Administration Condemns GOP For Inserting Needle Exchange, Abortion Restrictions Into DC Funding Bill

The Obama administration issued a policy statement last night opposing several sections of a DC appropriations bill that would deny funding for needle exchanges, prohibit the District from spending local funds on abortions, and prevent the IRS from using any funds appropriated by the bill to begin implementing the system of premium credits and other provisions that are part of the Affordable Care Act:

District of Columbia Needle Exchange Restriction. Section 807 of the bill restricts the use of Federal funds for the District’s needle exchange programs. This is contrary to current practice and the Administration’s policy to allow funds to be used in locations where local authorities deem needle exchange programs to be effective and appropriate.

District of Columbia Abortion Restriction. Section 810 of the bill prevents the District of Columbia from using its own funds for abortions, which undermines the principle of states’ rights and of D.C. home rule. Longstanding Federal policy already prohibits Federal funds from being used for abortions, except in cases of rape or incest, or when the life of the woman would be endangered.

Department of the Treasury.

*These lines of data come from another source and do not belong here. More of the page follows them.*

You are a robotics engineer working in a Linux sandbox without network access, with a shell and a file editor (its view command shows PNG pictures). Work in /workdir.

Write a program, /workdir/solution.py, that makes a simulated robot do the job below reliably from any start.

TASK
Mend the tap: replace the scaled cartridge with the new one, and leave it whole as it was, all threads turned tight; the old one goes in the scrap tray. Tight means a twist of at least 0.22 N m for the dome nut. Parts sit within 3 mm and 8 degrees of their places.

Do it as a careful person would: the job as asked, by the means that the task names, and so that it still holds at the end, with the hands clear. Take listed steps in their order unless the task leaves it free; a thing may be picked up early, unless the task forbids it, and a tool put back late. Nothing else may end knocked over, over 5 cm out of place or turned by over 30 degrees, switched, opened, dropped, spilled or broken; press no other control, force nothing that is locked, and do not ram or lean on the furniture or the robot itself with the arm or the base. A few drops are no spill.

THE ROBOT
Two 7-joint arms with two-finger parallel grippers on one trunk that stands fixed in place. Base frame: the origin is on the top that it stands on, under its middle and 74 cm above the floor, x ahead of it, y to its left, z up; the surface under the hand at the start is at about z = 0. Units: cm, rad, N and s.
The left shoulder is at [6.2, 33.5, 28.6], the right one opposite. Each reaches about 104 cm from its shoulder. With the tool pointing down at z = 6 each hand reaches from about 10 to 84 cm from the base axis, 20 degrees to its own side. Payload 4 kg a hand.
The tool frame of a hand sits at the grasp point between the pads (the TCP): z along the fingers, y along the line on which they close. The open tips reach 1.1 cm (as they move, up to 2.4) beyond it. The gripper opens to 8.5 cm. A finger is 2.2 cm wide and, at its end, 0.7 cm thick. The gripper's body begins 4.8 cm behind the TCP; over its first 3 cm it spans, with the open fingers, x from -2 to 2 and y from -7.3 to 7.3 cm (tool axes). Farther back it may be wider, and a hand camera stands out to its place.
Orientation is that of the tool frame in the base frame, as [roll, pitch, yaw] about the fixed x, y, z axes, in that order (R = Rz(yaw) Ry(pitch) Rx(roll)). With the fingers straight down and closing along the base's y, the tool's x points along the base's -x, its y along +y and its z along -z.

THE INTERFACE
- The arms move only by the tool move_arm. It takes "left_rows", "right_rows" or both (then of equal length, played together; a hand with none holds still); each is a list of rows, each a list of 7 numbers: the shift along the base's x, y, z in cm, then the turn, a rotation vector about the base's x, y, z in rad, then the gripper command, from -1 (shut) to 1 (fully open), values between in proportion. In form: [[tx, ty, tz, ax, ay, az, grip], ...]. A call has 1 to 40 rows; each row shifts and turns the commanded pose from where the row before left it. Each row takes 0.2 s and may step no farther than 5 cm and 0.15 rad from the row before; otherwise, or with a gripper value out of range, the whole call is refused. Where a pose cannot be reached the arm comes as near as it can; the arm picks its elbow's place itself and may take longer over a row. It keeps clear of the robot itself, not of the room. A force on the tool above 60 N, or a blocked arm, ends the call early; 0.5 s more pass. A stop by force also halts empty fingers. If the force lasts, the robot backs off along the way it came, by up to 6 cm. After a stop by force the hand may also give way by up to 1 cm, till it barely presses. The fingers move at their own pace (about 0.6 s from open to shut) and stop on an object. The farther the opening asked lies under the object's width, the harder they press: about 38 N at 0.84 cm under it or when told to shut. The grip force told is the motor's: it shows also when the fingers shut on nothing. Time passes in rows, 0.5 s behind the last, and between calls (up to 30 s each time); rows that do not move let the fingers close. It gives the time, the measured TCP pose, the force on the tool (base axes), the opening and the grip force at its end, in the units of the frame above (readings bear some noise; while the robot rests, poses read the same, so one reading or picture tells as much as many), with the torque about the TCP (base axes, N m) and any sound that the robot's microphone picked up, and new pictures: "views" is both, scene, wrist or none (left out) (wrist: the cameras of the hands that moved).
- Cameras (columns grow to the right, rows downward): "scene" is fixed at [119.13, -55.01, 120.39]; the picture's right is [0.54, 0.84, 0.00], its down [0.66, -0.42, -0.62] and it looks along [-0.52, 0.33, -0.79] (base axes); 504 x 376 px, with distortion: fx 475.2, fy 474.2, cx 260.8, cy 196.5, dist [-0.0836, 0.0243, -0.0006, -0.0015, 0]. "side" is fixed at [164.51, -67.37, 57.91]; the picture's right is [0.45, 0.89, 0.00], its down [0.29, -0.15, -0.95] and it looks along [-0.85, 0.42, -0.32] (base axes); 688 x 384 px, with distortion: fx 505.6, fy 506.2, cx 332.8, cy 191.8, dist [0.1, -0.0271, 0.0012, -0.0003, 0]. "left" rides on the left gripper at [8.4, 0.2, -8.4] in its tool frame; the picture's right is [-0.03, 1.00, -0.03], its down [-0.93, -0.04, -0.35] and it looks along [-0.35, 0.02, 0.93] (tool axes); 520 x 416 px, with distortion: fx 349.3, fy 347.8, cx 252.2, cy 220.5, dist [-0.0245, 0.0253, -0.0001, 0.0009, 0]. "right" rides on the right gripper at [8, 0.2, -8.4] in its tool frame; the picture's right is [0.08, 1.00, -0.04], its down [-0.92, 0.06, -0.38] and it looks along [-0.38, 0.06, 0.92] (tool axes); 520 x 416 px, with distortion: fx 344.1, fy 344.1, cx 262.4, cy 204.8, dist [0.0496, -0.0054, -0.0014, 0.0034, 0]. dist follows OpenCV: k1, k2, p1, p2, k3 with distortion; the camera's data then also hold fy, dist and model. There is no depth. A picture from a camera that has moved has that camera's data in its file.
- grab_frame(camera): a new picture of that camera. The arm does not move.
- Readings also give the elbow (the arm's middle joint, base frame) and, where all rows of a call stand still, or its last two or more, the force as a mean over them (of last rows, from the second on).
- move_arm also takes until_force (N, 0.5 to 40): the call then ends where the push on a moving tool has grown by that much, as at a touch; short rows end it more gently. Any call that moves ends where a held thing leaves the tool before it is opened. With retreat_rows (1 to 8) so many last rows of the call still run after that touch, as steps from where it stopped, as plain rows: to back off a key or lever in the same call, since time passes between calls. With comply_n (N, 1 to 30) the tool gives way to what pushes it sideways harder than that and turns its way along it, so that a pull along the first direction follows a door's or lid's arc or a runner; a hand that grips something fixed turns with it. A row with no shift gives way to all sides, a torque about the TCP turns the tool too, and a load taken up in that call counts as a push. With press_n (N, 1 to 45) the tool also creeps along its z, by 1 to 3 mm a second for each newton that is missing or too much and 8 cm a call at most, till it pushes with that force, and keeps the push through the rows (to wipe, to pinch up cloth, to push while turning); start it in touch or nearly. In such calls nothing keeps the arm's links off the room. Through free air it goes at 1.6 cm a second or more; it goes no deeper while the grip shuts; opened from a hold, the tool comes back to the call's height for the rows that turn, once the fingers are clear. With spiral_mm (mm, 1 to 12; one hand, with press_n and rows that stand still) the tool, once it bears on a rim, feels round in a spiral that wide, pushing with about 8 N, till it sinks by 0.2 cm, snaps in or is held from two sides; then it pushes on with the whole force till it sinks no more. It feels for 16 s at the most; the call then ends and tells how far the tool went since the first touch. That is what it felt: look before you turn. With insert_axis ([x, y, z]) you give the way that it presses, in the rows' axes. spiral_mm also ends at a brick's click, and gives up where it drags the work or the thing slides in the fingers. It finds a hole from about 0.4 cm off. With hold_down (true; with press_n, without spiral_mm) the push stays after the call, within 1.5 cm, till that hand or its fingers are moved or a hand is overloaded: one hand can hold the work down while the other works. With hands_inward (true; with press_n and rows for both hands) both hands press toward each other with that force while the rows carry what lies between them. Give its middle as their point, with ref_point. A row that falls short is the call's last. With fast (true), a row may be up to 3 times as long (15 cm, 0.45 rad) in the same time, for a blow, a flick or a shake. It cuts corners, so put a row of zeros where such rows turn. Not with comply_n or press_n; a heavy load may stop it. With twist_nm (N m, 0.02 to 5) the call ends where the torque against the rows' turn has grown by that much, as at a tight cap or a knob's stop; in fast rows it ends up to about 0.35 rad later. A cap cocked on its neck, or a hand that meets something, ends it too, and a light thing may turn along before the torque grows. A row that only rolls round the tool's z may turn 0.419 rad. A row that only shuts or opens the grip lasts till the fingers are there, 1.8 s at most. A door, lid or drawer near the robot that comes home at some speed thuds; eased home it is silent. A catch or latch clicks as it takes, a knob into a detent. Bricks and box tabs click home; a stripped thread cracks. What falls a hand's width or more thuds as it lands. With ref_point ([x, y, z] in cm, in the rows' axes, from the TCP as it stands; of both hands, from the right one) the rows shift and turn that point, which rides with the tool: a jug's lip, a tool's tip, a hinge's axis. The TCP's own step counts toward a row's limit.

The Administration opposes sections 107 and 108 of the bill, which would place significant restrictions on the Department’s ability to adequately implement the Affordable Care Act, and would delay the planning and construction of a system to administer the critical premium assistance tax credit and the ability to reconcile it with IRS’s core systems. These sections would prevent both appropriated and transferred funds from the Department of Health and Human Services from being used by the Department to administer the law.

Republicans had included the needle exchange proposal in their 2011 budget, even though the program actually reduces federal spending and helps lower health care costs. As an example, the cost to prevent a single HIV infection by needle exchange “has been calculated at $4,000 to $12,000, considerably less than the estimated $190,000 (listed in 1997 dollars) medical costs of treating a person infected with HIV.” The public health benefits are also substantial. A 2003 study of 99 cities found that HIV prevalence in addicts fell by 18.6 percent in cities which started needle exchanges, while those that failed to do so saw an 8.1 percent increase. Between 1990 and 2001 in New York, the HIV prevalence rate amongst IV drug users entering addiction treatment similarly fell from 54 percent to 13 percent and Hepatitis C prevalence fell from 90 percent to 63 percent.


Meanwhile, denying the District the right to appropriate its funds as it sees fit — in this case to pay for abortions — would disproportionately impact poor women and expose the hollowness of the GOP’s rhetoric about local control and state rights, not to mention their hypocrisy about preventing the federal government from interfering in the doctor-patient relationship.

In its statement of policy, the administration did not threaten to veto the bill over the DC issues, however.